Food and beverages - The popular cuisine of Mexico provides couples with numerous options for wedding day fare. Set up a taco bar where guests can create their own tacos from a choice of beef, chicken, or beans, as well as a variety of toppings. Or hire a food truck that serves tacos and other Mexican-style food items to be on-site. For beverages, offer guests margaritas and Mexican brands of beer. Consider providing a dessert buffet offering tres leches cake, churros with chocolate sauce, and - of course - Mexican wedding cookies.
Entertainment - Couples can hire a real mariachi band to play at the reception. Guests will love dancing to mariachi standards, as well as a modern love song or two, performed mariachi-style. Piñatas make for another fun form of reception entertainment. Since piñatas are available in a variety of styles and colors, couples can go with classic shiny star-shaped orbs or find a piñata that showcases their love of a particular sport or animal. Allow the children in attendance to get the first whack before letting the adults join in the fun. The bride and groom can even give guests a mini piñata as a wedding favor.
Couples can play up the beauty of a winter wedding and give themselves and their guests a mountaintop experience by embracing a Swiss Alps theme.
Attire - To help the bride's and bridesmaids' dresses to stand up to the winter chill, top them with a faux fur or knit wraps. Stylish coats or sporty parkas will also keep wedding party members toasty and warm in chilly weather. If you'll be taking photos outdoors, outfit the members of your wedding party in matching scarves and mittens to ward off winter chills.
Decorations - Deck out your reception venue to look like a posh Alpine ski chalet by incorporating cozy, rustic elements. A fireplace with a crackling fire will set the ambiance, and vintage snow sports gear such as skis, snowshoes, toboggans, and ice skates can be used as decorations. Add a sense of warmth to the room by using woolen blankets instead of tablecloths or runners. Purchased or DIY snow globes featuring winter scenes make for charming centerpieces. Other decorative ideas include displaying a collection of Swiss cowbells or even an authentic alphorn.
Food and beverages - Whether as the main meal or an appetizer, you can't go wrong with classic cheese fondue. Consider offering the Berner platte (the Bernese platter), a regional specialty that consists of an assortment of meats and sausages, along with juniper-flavored sauerkraut, potatoes, and dried beans. A main course could be Alplermagronen, or "herdsman's macaroni," made from cheese, potatoes, onions, macaroni, and milk or cream. Help revelers stay cozy and warm by offering mulled wine and hot chocolate. Speaking of chocolate, the Swiss are known for theirs, so be sure to play up that ingredient when dessert time arrives by serving Swiss chocolate mousse in addition to an array of decadent pastries. A wedding favor that sends guests home with a few pieces of Swiss chocolate is also sure to be popular.
Borrowing from Japan's ancient traditions will create a truly lovely and elegant fête.
Attire - The bride and bridesmaids can incorporate the Japanese theme into pre-wedding preparations by donning kimono-style robes featuring bright, floral patterns while styling their hair and makeup.

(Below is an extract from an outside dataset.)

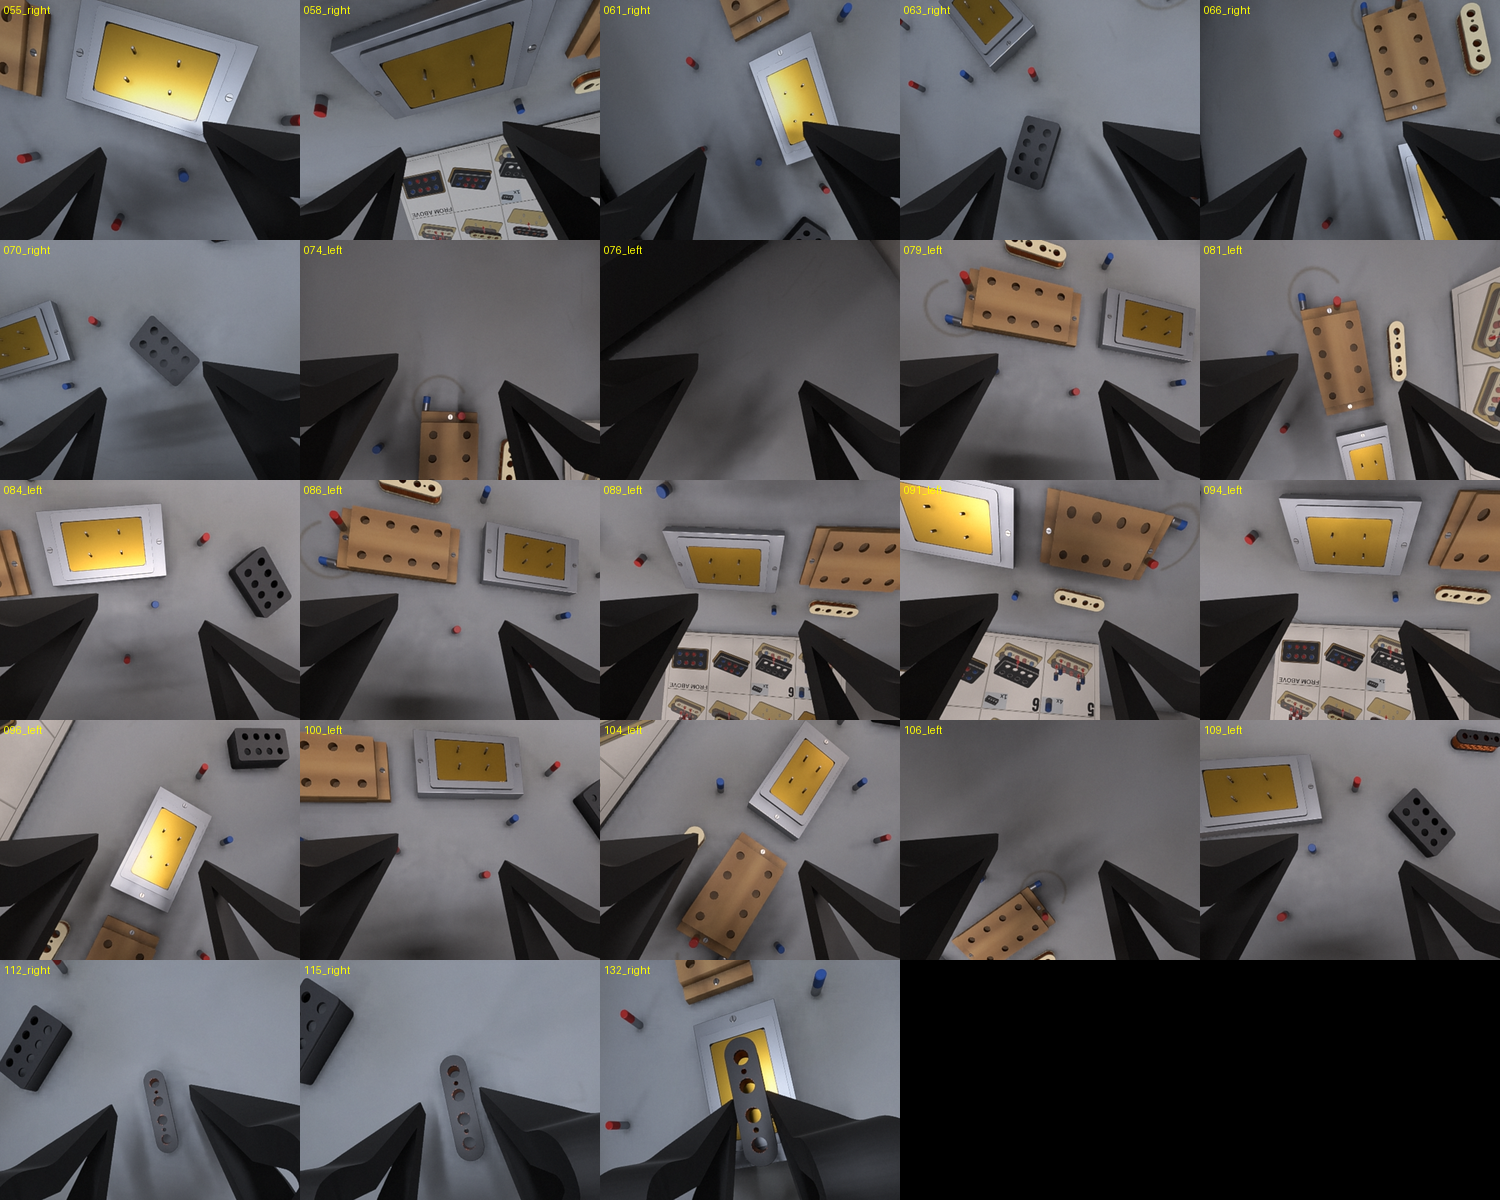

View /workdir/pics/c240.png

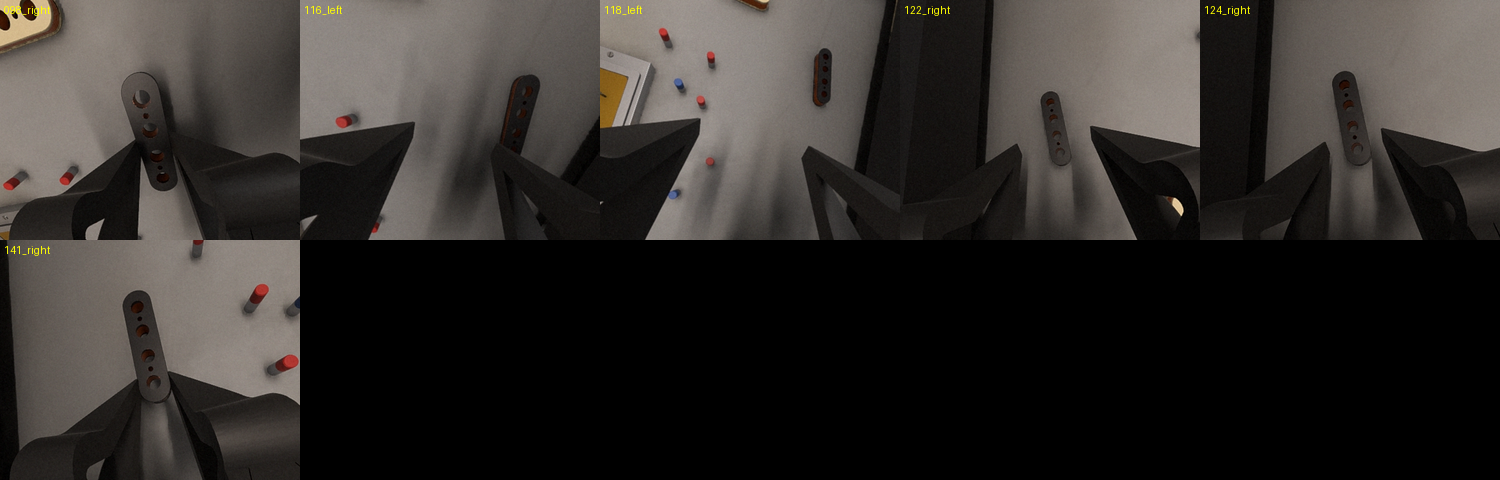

Kimono-style design elements and silk accents can be incorporated into the wedding attire, as well.
Decorations - Go heavy on the cherry blossoms, incorporating them into the bridal bouquets and reception centerpieces. Scores of paper cranes made with beautiful paper also make for charming decorations, whether sitting on tables or strung up and hung in garland form. Paper lanterns, Japanese-style fans, and oil-paper umbrellas can also be used as decorative elements, and miniature versions can make a unique and memorable wedding favor for guests.
Food and beverages - The traditional Japanese tea ceremony is highly revered in Japanese culture, so providing guests with a selection of teas (hot or iced) is a natural choice. So too is serving sushi, though be sure to include rolls featuring all-cooked ingredients or separate Japanese noodle dishes for guests with less adventurous palates. A Kobe beef dish is another option for those who dislike sushi. Other popular Japanese imports that can be served include sake cocktails and mochi, daifuku, and other sweets.
The Basics Of Shopping For Wedding Rings August 1, 2016
An engagement ring purchase is usually a solo endeavor, with the groom having an idea of the ring style and color his bride-to-be prefers. But couples usually shop for their wedding ring sets together, and such excursions can be special and meaningful.
Like many decisions couples make when planning their weddings, choosing rings comes down to personal preference. There are no steadfast rules when it comes to purchasing wedding rings, but some guidelines can make shopping far easier.
As couples prepare to shop for rings, it can help for each person to list the attributes he or she would like in a ring. The list should include the type of metal, color, width, and even cost. Couples may find they have different preferences, and this is perfectly fine, as wedding rings do not have to match.
A bride's wedding band should complement her engagement ring but does not have to be a perfect match. An ornate engagement ring might look better with a simple band, and vice-versa. Similarly cut gemstones also can complement an engagement ring. If the bride chooses to wear both her engagement ring and wedding band together on the same finger, she should choose a band that will accommodate the curves of uniquely shaped engagement rings.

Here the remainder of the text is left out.